Direktur Eksekutif Walhi Sumbar, Tommy Adam, mendesak Mabes Polri menerapkan Undang-Undang Tindak Pidana Pencucian Uang untuk menyita aset para pemodal besar dan membongkar jaringan mafia tambang.
Menurut Tommy, persoalan tambang ilegal telah menyebar di sembilan kabupaten dan kota di Sumatera Barat.
Polda Sumbar Klaim Penindakan dari Hulu ke Hilir
Kepala Bidang Humas Polda Sumbar, Kombes Pol. Susmelawati Rosya, mengatakan pihaknya berkomitmen memberantas praktik pertambangan ilegal.
“Kapolda Sumbar sangat berkomitmen memberantas tambang ilegal. Dalam 1,5 bulan masa jabatan beliau, kami telah berkali-kali melakukan penegakan hukum dari hulu hingga hilir,” ujar Susmelawati kepada Sumbarkita, Senin (24/8/2026).
Ia mengatakan penindakan dilakukan terhadap sarana yang digunakan dalam aktivitas pertambangan ilegal, termasuk penyitaan alat berat dan pemusnahan mesin di lokasi.
“Di Solok Selatan kami telah menyita ekskavator dan membakar mesin dompeng di lokasi meskipun pelaku penambangan sering kali sudah melarikan diri saat petugas tiba,” ucapnya.
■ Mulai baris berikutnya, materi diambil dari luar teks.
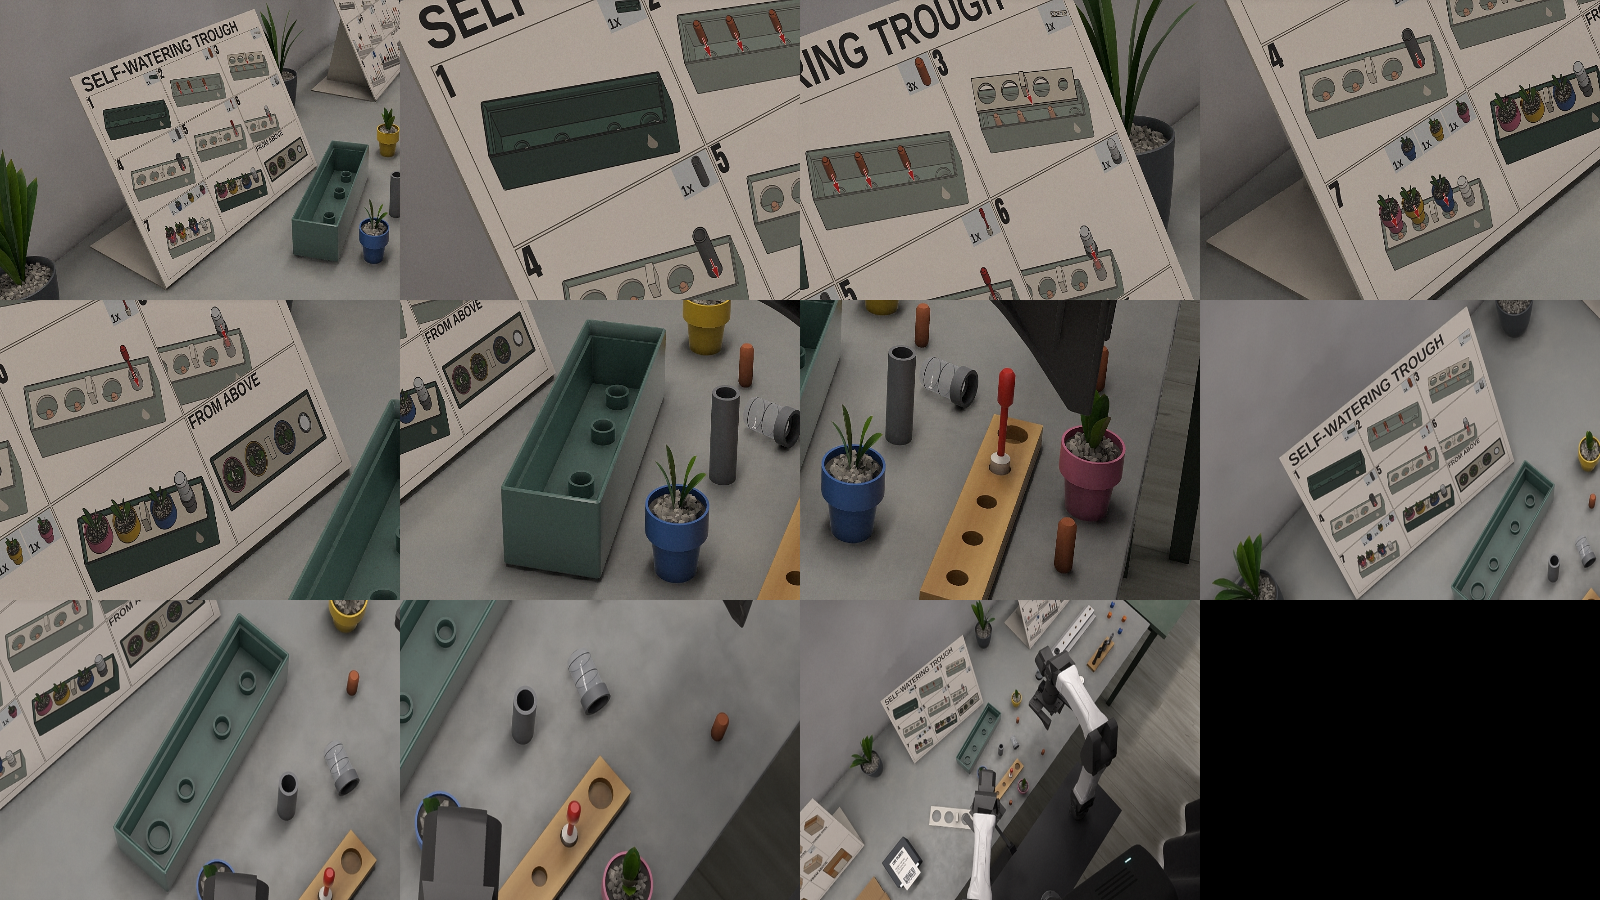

Menurut Susmelawati, penindakan juga diperluas hingga rantai perdagangan emas hasil tambang ilegal. Polisi, kata dia, baru-baru ini menangkap seorang warga negara India di Kabupaten Solok yang diduga membeli emas hasil tambang ilegal.
Meski demikian, pemberantasan tambang ilegal menghadapi persoalan tersendiri. Susmelawati menyebut adanya dugaan kebocoran informasi yang membuat pelaku mengetahui rencana penggerebekan sebelum aparat tiba.
“Persoalan tambang ini sangat rumit karena para pelaku di balik layar merupakan kelompok terdidik yang sering mengetahui rencana penggerebekan sebelum aparat tiba,” tuturnya.